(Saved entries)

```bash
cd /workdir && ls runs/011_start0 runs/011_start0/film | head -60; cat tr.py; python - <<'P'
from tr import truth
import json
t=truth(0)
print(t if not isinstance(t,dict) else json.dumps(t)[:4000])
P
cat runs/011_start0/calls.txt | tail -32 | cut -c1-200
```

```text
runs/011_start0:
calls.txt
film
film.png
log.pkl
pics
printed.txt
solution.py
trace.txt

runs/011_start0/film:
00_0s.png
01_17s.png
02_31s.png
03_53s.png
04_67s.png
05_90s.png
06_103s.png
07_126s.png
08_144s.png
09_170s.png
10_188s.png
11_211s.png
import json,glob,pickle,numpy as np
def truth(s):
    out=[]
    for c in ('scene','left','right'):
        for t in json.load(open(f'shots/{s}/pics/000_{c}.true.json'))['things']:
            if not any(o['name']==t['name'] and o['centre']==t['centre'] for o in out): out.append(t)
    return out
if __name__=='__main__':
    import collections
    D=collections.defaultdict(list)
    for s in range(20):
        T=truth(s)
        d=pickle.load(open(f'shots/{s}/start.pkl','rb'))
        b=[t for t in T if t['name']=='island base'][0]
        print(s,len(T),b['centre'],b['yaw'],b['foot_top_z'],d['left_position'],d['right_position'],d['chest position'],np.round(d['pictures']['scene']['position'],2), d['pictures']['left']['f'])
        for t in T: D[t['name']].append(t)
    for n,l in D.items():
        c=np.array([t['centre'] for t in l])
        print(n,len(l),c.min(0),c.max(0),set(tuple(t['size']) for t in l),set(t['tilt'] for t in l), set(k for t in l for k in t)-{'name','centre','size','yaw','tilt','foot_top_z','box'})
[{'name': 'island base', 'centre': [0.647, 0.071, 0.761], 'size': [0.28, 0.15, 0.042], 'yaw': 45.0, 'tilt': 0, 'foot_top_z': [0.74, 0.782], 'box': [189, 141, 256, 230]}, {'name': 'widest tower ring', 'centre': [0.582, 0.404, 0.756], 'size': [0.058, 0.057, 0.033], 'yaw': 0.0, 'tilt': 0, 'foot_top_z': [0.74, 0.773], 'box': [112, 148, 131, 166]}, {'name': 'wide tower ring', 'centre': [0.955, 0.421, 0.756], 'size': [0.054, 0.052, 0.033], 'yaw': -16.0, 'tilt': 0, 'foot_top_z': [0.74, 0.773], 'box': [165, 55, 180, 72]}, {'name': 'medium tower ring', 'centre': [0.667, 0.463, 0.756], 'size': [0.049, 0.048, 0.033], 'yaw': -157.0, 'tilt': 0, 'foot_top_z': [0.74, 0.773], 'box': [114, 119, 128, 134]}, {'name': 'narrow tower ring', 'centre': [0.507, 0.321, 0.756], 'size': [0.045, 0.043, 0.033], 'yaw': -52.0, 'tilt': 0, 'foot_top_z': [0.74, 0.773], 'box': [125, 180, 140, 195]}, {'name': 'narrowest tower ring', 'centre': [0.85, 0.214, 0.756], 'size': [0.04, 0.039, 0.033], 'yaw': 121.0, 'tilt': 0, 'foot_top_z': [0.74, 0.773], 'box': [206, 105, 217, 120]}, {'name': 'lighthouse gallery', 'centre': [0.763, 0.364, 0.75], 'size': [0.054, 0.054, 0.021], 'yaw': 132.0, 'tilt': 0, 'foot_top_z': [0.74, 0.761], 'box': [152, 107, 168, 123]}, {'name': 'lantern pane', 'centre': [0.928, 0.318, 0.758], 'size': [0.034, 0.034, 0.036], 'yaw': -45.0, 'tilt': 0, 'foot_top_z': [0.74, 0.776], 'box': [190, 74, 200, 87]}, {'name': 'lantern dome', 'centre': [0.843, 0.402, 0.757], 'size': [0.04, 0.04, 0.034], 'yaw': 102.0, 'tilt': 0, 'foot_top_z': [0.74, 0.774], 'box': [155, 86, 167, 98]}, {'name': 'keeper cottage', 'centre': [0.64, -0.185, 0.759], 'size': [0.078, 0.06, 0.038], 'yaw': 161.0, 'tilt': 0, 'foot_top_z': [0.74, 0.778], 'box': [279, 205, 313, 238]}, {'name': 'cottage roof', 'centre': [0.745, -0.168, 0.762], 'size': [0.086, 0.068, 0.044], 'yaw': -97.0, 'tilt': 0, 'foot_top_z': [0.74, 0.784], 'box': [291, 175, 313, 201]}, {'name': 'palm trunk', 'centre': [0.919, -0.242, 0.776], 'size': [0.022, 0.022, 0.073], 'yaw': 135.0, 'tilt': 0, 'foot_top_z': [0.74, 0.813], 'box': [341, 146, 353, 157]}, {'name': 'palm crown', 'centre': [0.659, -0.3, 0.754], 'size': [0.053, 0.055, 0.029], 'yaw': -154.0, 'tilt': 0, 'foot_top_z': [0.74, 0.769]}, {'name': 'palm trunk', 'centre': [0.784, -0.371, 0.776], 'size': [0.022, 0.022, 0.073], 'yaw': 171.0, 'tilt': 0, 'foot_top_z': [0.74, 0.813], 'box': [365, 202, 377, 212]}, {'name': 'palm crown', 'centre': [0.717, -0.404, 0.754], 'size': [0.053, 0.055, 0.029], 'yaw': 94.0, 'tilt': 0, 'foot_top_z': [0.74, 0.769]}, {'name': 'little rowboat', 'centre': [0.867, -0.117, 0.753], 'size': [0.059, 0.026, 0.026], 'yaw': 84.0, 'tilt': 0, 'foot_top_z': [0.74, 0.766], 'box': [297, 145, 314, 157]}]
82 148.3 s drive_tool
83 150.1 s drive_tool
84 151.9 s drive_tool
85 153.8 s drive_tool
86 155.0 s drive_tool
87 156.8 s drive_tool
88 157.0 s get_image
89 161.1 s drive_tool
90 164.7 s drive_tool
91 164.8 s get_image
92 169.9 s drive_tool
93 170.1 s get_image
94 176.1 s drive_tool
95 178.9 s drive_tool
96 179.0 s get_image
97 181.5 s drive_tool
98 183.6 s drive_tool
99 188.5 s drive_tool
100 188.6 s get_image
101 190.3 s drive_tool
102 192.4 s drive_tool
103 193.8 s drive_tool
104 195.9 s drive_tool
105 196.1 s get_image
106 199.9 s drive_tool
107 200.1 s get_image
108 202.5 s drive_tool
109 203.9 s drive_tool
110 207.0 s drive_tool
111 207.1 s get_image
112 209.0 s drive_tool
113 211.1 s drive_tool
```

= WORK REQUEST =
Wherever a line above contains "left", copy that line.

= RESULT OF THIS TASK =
    for c in ('scene','left','right'):
        print(s,len(T),b['centre'],b['yaw'],b['foot_top_z'],d['left_position'],d['right_position'],d['chest position'],np.round(d['pictures']['scene']['position'],2), d['pictures']['left']['f'])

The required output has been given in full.